Rate Distortion Theory for Causal Video Coding: Characterization, Computation Algorithm, Comparison, and Code Design

Abstract

Due to the sheer volume of data involved, video coding is an important application of lossy source coding, and has received wide industrial interest and support as evidenced by the development and success of a series of video coding standards. All MPEG-series and H-series video coding standards proposed so far are based upon a video coding paradigm called predictive video coding, where video source frames Xᵢ,i=1,2,...,N, are encoded in a frame by frame manner, the encoder and decoder for each frame Xᵢ, i =1, 2, ..., N, enlist help only from all previous encoded frames Sj, j=1, 2, ..., i-1. In this thesis, we will look further beyond all existing and proposed video coding standards, and introduce a new coding paradigm called causal video coding, in which the encoder for each frame Xᵢ can use all previous original frames Xj, j=1, 2, ..., i-1, and all previous encoded frames Sj, while the corresponding decoder can use only all previous encoded frames. We consider all studies, comparisons, and designs on causal video coding from an information theoretic point of view. Let R*c(D₁,...,D_N) (R*p(D₁,...,D_N), respectively) denote the minimum total rate required to achieve a given distortion level D₁,...,D_N > 0 in causal video coding (predictive video coding, respectively).

A novel computation approach is proposed to analytically characterize, numerically compute, and compare the minimum total rate of causal video coding R*c(D₁,...,D_N) required to achieve a given distortion (quality) level D₁,...,D_N > 0. Specifically, we first show that for jointly stationary and ergodic sources X₁, ..., X_N, R*c(D₁,...,D_N) is equal to the infimum of the n-th order total rate distortion function R_{c,n}(D₁,...,D_N) over all n, where R_{c,n}(D₁,...,D_N) itself is given by the minimum of an information quantity over a set of auxiliary random variables. We then present an iterative algorithm for computing R_{c,n}(D₁,...,D_N) and demonstrate the convergence of the algorithm to the global minimum. The global convergence of the algorithm further enables us to not only establish a single-letter characterization of R*c(D₁,...,D_N) in a novel way when the N sources are an independent and identically distributed (IID) vector source, but also demonstrate a somewhat surprising result (dubbed the more and less coding theorem)---under some conditions on source frames and distortion, the more frames need to be encoded and transmitted, the less amount of data after encoding has to be actually sent.

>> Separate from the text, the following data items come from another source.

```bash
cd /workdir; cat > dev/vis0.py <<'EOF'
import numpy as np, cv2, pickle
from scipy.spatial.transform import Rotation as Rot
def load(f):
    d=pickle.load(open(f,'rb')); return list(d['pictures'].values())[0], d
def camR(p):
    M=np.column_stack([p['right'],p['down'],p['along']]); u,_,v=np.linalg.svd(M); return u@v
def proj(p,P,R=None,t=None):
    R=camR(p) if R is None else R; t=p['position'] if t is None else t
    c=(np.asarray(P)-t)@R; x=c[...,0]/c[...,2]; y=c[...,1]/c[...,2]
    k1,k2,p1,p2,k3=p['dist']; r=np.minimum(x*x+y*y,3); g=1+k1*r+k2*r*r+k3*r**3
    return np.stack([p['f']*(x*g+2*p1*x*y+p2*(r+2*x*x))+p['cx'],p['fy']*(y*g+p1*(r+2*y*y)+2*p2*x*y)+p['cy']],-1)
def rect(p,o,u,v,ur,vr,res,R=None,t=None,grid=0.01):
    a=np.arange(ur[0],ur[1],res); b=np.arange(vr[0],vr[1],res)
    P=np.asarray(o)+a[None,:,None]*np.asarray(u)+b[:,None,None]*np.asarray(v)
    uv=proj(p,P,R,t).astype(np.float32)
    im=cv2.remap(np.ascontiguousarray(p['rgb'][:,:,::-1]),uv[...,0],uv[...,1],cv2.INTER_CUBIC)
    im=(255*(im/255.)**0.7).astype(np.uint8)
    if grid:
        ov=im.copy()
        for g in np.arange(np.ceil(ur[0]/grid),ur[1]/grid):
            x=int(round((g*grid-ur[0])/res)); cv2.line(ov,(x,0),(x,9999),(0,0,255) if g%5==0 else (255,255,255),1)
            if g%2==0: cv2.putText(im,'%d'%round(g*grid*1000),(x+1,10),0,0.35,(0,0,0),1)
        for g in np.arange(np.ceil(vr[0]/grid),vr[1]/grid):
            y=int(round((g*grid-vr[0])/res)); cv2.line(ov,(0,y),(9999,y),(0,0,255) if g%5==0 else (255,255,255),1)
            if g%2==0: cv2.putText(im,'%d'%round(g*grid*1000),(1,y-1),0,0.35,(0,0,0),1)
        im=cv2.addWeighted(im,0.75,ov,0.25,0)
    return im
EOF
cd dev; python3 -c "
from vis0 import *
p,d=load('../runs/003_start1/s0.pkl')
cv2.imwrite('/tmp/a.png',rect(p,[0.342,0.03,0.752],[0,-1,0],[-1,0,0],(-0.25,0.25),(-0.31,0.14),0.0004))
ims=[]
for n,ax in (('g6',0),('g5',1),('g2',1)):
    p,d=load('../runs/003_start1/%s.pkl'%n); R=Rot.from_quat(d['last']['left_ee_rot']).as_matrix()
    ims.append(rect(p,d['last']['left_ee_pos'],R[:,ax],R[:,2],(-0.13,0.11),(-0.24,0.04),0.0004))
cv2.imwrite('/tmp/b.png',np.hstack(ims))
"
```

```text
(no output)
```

With the help of the algorithm, it is also shown by example that R*c(D₁,...,D_N) is in general much smaller than the total rate offered by the traditional greedy coding method by which each frame is encoded in a local optimum manner based on all information available to the encoder of the frame. As a by-product, an extended Markov lemma is established for correlated ergodic sources.

From an information theoretic point of view, it is interesting to compare causal video coding and predictive video coding, which all existing video coding standards proposed so far are based upon. In this thesis, by fixing N=3, we first derive a single-letter characterization of R*p(D₁,D₂,D₃) for an IID vector source (X₁,X₂,X₃) where X₁ and X₂ are independent, and then demonstrate the existence of such X₁,X₂,X₃ for which R*p(D₁,D₂,D₃)>R*c(D₁,D₂,D₃) under some conditions on source frames and distortion. This result makes causal video coding an attractive framework for future video coding systems and standards.

The design of causal video coding is also considered in the thesis from an information theoretic perspective by modeling each frame as a stationary information source. We first put forth a concept called causal scalar quantization, and then propose an algorithm for designing optimum fixed-rate causal scalar quantizers for causal video coding to minimize the total distortion among all sources. Simulation results show that in comparison with fixed-rate predictive scalar quantization, fixed-rate causal scalar quantization offers as large as 16% quality improvement (distortion reduction).